Никто уже не говорил об Иезекиле учтиво даже как о человеке. А уж от былого почтения к нему как к шейху племени после того, как Нахва отвергла его предложение, и следа не осталось. Дошло до того, что когда он попросил огниво для трубки, ему бросили это огниво, а не поднесли, как бывало прежде, когда все, кто сидел рядом с ним, почитали за честь высечь ему искру.
– А теперь они швыряют тебе огниво, Иезекиль! Ну, ничего. Главное сейчас, чтобы мои деньги им не достались. Как бы не вздумали они завладеть моей башней, – подумал он, но постарался себя успокоить:
– Нет, башня не под их покровительством, она под защитой моего друга, шейха румов. Моя башня стоит рядом с его башней, он защитит их обе, сохранит мое золото и серебро и те книги, где записано, кто и сколько мне должен.
Иезекиль понемногу стал успокаиваться, но вдруг очередная тревожная мысль посетила его.
– Если Нахва расскажет им все обо мне, они просто убьют меня! Нет, она не посмеет вот так при всех рассказать о том, что может ее опорочить. Она рассказала только о том, как я сватался к матери, но не стала рассказывать, что было дальше.
В это время Нахва справилась наконец со слезами.
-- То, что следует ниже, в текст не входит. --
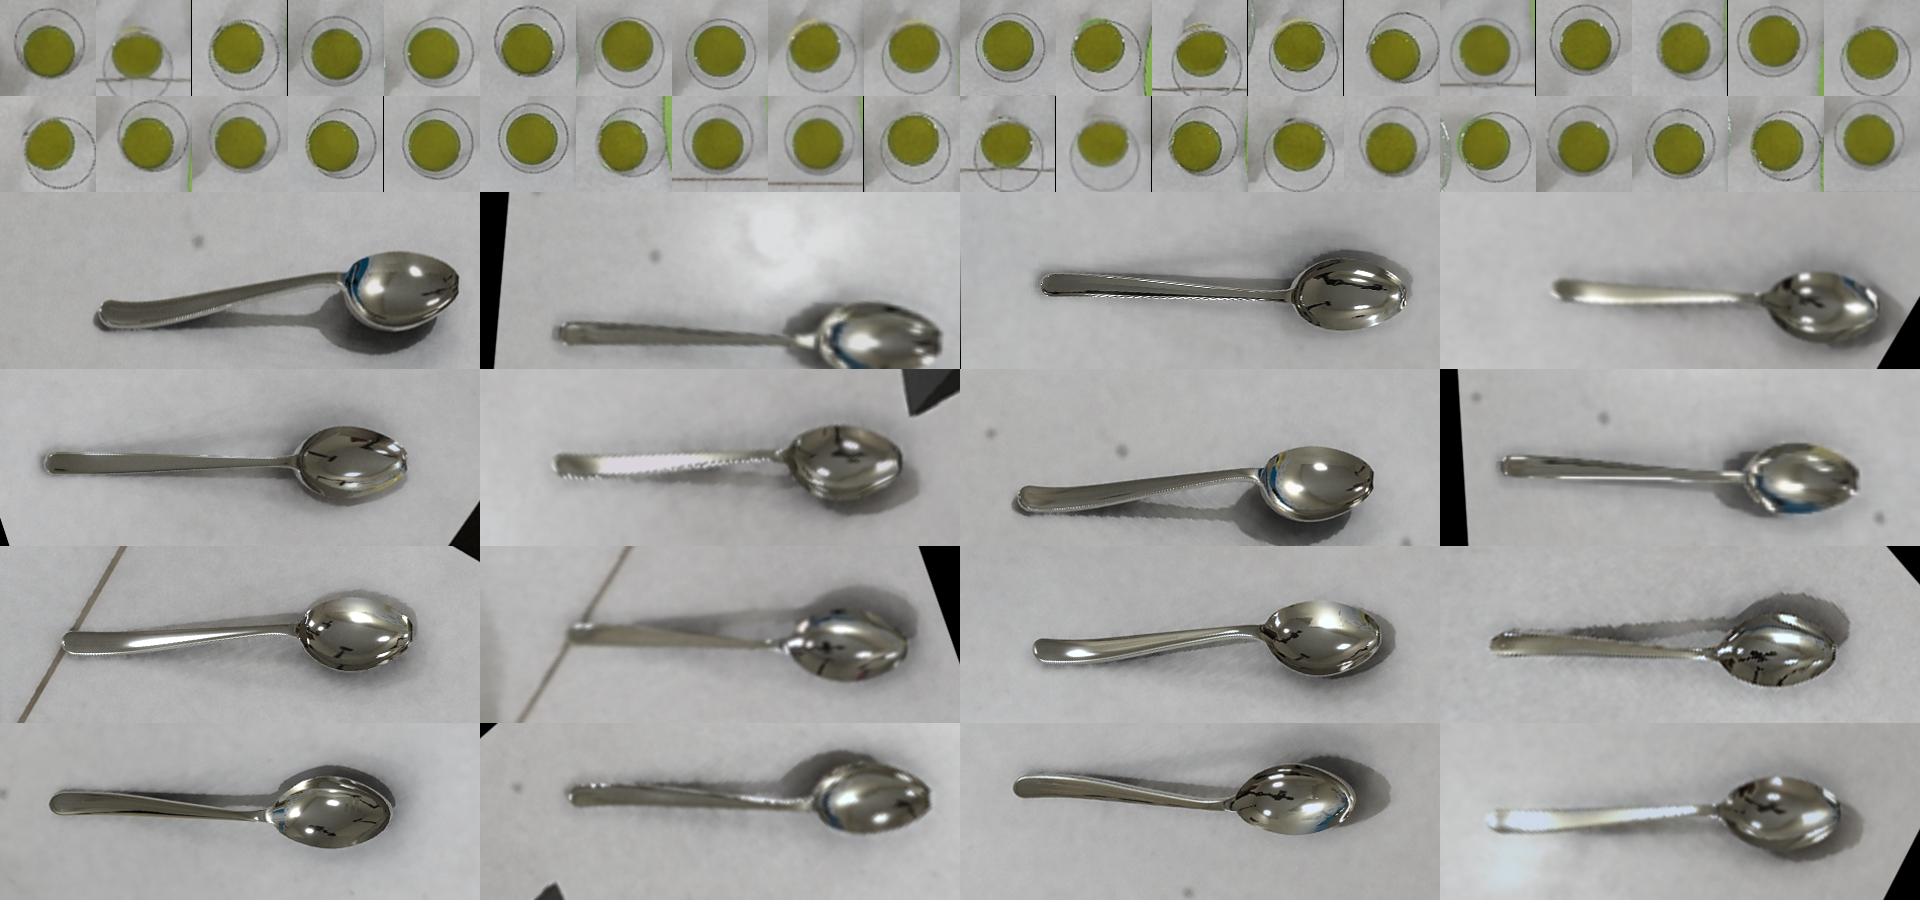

– Хоть и постыдно женщине, нуждающейся в опеке и бывшей когда-то женой шейха племени, выходить замуж за не самого благородного из мужей племени, мать моя согласилась на предложение Иезекиля.
Иезекиль от таких слов снова ожил.
– Этого оскорбления я вынести не могу!
Решив воспользоваться этим удобным случаем, чтобы уйти, он попытался подняться с места. Но Салим вовремя дал сигнал, и двое парней, стоявших за спиной Иезекиля, положили ему руки на плечи и усадили обратно. А отец Салима несколько раз ударил в железную миску, призывая всех замолчать и сесть по местам.
– Мать моя, пусть будет Аллах к ней милосерден, приняла предложение Иезекиля, а Иезекиль, решив, что она ничего мне не рассказала, пришел потом и ко мне и объявил, что желает ко мне свататься. Пришлось мне взять себя в руки. Я не стала бранить его и прогонять, опасаясь, как бы он не задумал против меня или матери чего дурного, если я ему откажу или если он заподозрит, что мне все про него известно. Я не лишала его надежды, затягивая дело всеми способами, чтоб не прервалась моя связь с женщинами племени, чтобы я могла готовить их к восстанию, как Салим готовил мужчин. Затем, когда наша организация окрепла, Салим попросил моей руки, и я приняла его предложение. У нас случилась помолвка, и Аллах тому свидетель, а после Него в свидетели мы призвали сестру Салима, его мать и отца. А когда Иезекиль пригласил меня танцевать с ним, я отказала ему не только потому, что люблю Салима, но и потому, что дала уже обещание выйти за него замуж по законам Аллаха, потому что, братья мои и сестры, не пожелала поставить вас в неудобное положение, и не хотелось мне, чтобы хоть что-то могло изменить отношение женщин ко мне. Подумала я тогда, что если бы я согласилась пойти с ним, то осрамила бы вас всех и все идеи, к которым сама вас призывала. Еще решили бы вы, не дай Бог, что Иезекиль – закон Аллаха на земле, он и его друг, шейх румов, если уж никто из арабских женщин, а возможно, И мужчин, не способен устоять перед ним.